During this decade, the city exploded in three days of rioting. Still considered the greatest urban insurrection in U.S. history, the Draft Riots took place in July of 1863 and paralyzed the city. 119 deaths have been verified, but historians generally believe that as many as 1000 perished during the chaotic days of rampage and during the aftermath when order was restored by the military. (Five regiments of the Union Army were rushed to the city from the battlefield at Gettysburg.)
ALSO DURING THIS DECADE:
1860--The population of Manhattan now exceeds 800,000.
1860--Henry Ward Beecher holds his most famous slave auction at Plymouth Church when he brings a nine-year-old named Pinky in front of his congregation and implores them to buy her freedom. He then places a ring on her finger and "weds thee to freedom."
1861--The Civil War breaks out. With so much of the city's economy tied to southern exports, there is talk of the city's secession and the creation of Tri-Insula.
1861--Brooks Brothers receives their first contract for 12,000 Union uniforms.
1862--The Monitor, the Union's first ironclad, designed by John Ericsson, is launched. Parts of the ship are built in Greenpoint, Brooklyn and in Manhattan where Thirteenth Street meets the Hudson River.
1865--Abraham Lincoln is assassinated within a week of the end of the Civil War. He is honored in New York with a massive funeral procession up Broadway.

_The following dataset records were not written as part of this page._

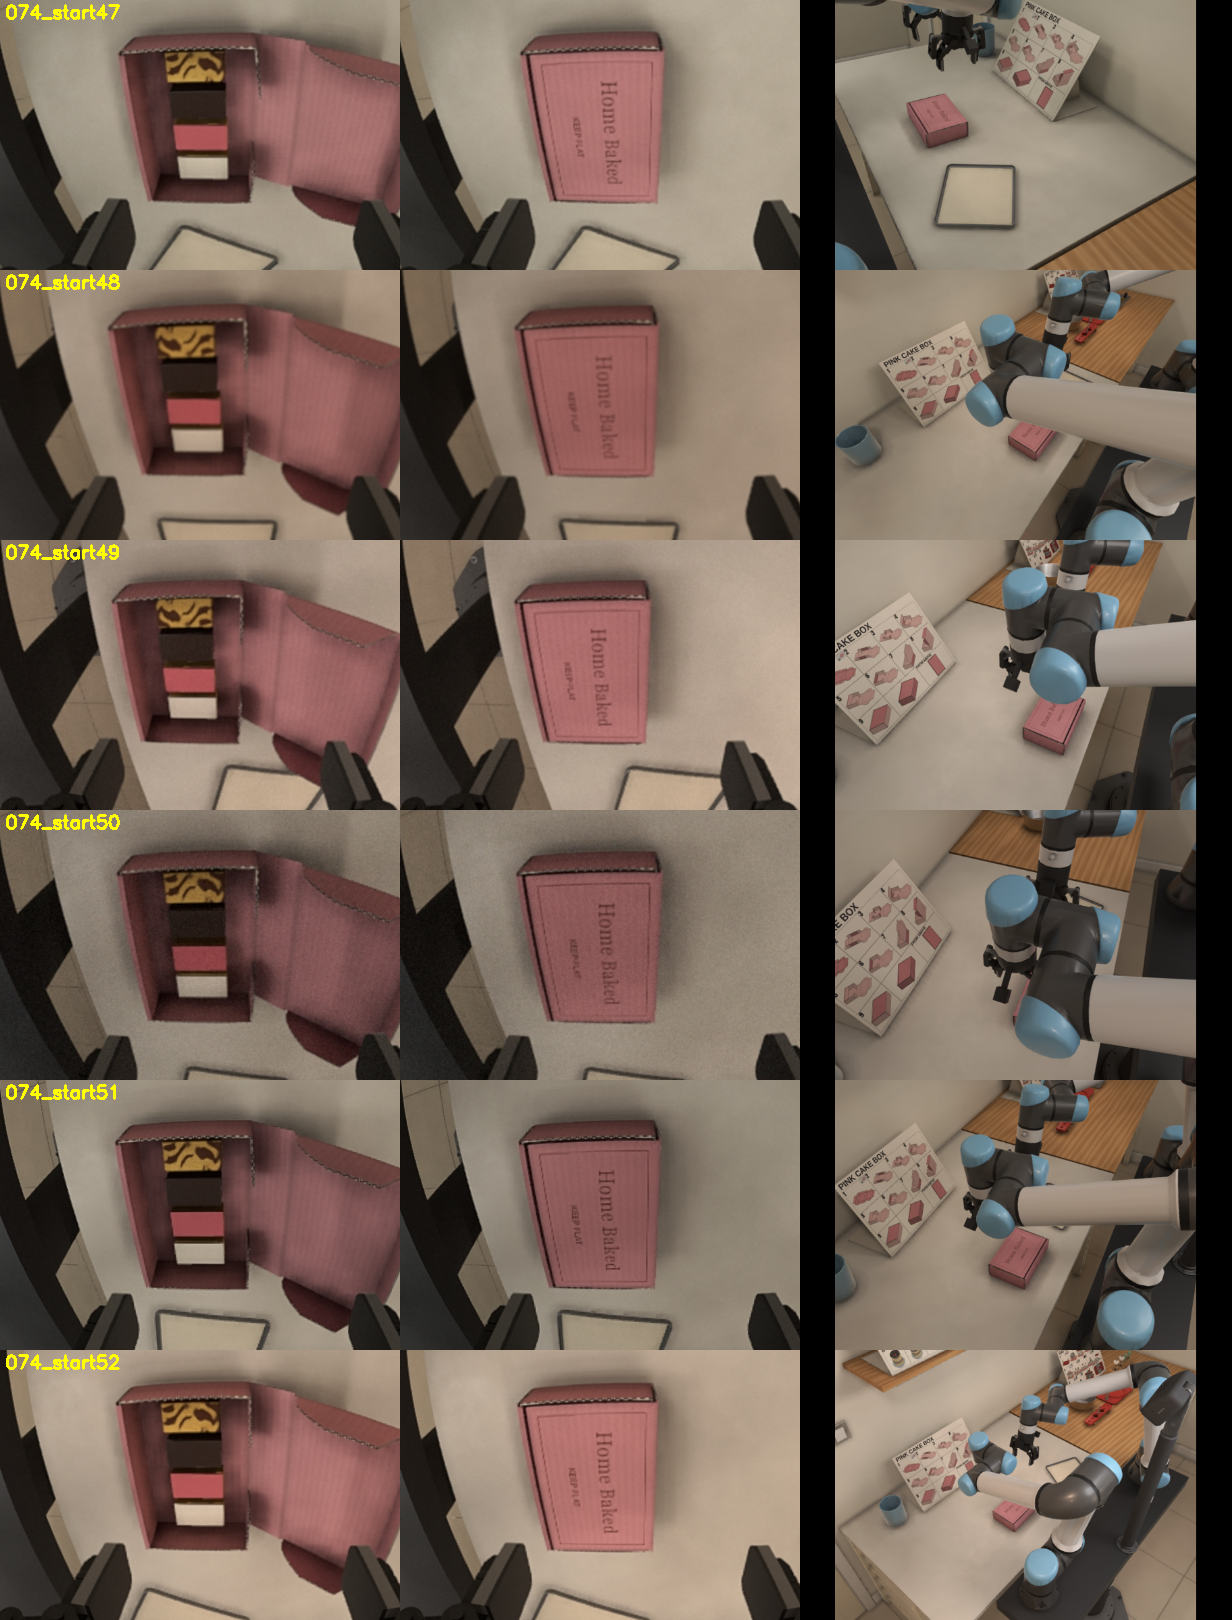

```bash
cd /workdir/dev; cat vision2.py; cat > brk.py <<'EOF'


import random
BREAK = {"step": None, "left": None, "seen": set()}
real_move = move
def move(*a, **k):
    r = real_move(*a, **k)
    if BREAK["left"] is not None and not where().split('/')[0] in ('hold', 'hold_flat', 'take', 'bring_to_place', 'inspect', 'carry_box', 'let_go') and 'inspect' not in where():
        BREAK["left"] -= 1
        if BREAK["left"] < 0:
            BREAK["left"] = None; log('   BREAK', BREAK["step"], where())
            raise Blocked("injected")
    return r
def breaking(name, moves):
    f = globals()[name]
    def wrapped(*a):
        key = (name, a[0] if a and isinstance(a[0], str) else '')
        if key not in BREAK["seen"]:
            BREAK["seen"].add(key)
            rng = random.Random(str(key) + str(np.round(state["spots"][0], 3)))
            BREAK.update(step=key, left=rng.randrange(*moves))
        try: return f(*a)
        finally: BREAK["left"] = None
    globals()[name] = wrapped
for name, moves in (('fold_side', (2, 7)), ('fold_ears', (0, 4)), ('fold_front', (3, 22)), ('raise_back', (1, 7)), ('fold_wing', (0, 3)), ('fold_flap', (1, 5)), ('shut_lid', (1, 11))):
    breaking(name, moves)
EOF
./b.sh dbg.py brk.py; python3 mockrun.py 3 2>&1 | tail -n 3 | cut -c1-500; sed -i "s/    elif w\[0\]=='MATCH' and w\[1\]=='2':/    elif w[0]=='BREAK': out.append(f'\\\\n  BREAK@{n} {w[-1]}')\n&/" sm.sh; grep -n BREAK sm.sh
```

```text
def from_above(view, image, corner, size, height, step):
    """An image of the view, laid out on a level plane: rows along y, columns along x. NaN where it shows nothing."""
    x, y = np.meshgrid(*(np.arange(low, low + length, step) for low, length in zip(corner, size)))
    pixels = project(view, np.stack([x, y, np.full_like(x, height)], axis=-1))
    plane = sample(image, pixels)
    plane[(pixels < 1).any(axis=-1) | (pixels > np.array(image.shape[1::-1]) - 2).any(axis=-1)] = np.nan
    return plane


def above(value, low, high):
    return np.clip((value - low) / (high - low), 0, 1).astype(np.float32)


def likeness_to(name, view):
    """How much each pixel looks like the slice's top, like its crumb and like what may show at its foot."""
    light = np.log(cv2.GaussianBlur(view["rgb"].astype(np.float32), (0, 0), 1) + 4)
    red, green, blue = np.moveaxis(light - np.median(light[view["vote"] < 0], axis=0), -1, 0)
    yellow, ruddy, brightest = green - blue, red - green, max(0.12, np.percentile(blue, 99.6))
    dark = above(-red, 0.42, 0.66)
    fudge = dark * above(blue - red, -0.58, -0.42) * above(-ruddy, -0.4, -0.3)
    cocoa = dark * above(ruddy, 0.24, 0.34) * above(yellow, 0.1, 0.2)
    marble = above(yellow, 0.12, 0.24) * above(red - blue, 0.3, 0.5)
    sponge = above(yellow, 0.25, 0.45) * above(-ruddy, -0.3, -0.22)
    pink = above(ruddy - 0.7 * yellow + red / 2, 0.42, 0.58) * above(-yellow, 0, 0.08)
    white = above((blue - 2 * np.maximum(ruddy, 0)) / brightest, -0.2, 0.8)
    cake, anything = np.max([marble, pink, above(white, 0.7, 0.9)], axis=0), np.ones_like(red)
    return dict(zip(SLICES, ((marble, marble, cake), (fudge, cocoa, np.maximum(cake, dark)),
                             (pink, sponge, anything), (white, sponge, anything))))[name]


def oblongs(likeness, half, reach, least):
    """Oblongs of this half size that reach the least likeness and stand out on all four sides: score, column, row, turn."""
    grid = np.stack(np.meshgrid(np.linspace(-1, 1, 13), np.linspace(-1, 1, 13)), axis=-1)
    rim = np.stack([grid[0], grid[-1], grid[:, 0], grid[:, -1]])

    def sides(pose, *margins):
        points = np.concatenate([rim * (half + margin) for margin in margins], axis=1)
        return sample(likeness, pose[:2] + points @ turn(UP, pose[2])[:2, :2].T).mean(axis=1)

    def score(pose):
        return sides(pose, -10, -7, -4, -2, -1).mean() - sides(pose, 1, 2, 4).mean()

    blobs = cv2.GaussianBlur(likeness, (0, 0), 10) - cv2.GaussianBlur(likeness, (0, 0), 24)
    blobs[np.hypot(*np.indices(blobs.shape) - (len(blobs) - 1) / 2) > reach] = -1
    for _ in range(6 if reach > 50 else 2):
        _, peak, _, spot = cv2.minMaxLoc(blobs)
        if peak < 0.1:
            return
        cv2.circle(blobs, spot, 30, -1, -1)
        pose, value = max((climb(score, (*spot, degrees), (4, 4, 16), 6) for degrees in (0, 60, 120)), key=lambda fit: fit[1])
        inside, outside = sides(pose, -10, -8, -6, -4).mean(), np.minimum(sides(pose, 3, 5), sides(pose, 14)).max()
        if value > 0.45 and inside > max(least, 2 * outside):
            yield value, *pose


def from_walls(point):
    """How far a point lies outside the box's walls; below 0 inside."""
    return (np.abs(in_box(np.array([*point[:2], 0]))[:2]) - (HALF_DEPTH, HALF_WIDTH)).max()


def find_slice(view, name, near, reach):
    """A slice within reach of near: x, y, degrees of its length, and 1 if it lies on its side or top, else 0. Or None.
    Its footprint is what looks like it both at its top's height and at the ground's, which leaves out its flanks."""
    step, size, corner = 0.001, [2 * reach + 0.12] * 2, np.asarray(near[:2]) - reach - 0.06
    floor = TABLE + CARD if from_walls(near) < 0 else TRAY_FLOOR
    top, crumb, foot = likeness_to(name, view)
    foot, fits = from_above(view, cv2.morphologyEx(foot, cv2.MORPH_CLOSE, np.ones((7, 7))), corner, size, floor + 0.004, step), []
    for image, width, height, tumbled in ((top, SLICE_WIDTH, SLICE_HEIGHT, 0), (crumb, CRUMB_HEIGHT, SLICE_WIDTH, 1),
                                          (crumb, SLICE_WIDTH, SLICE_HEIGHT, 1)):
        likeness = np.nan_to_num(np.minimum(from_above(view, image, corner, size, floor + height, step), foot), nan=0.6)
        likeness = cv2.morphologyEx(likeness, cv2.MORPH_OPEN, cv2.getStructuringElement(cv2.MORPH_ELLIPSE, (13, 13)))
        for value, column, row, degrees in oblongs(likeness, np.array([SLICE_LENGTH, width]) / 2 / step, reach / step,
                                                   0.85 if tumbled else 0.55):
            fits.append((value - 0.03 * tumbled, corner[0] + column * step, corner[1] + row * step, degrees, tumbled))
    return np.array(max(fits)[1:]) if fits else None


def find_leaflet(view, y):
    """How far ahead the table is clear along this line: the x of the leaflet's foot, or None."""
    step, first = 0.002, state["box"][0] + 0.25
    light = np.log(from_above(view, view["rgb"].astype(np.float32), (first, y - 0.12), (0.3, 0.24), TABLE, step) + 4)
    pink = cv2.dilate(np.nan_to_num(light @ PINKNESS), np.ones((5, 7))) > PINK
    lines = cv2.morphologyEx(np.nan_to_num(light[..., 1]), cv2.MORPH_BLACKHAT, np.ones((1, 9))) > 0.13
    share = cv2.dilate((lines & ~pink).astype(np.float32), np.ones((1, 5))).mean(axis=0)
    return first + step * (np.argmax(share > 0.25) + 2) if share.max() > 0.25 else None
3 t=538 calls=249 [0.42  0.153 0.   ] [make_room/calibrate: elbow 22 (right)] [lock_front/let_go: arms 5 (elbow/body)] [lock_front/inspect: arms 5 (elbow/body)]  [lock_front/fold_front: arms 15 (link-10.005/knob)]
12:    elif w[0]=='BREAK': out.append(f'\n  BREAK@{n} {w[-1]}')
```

1865--A municipal fire-fighting system replaces the gangs of volunteer companies.
1866--Henry Bergh establishes the ASPCA.
1866--The rest of Manhattan is incorporated into the grid. (The 1811 Plan only reached 155th Street.)
1867--Prospect Park in Brooklyn opens.
1867--The stock ticker is patented. Brokerage houses proliferate.
1868--Andrew Green proposes consolidation for the first time. Thirty years later, five separate cities will become the five boroughs of Greater New York.
1868--The first elevated railroad is erected in the city, running up Greenwich from the Battery to Cortlandt Street. (You might as well walk.)
1869--Fisk and Gould corner the gold market. For the first time in American history, the federal government, (i.e., President Grant) intervenes on a large scale to bring stability to the marketplace.
1869--Mary Mason Jones and her sister move from Wavery Place to a lot WAY uptown--the northeast corner of Fifty-Seventh and Fifth. Other wealthy citizens will follow north, "keeping up with the Joneses."
Sources: Gotham by Edwin G. Burrows and Mike Wallace; Manhattan in Maps by Robert T. Augustyn and Paul E. Cohen; The Historical Atlas of New York City by Eric Homberger; New York: An Illustrated History by Ric Burns and James Sanders, with Lisa Ades; The Encyclopedia of New York City, edited by Kenneth T. Jackson.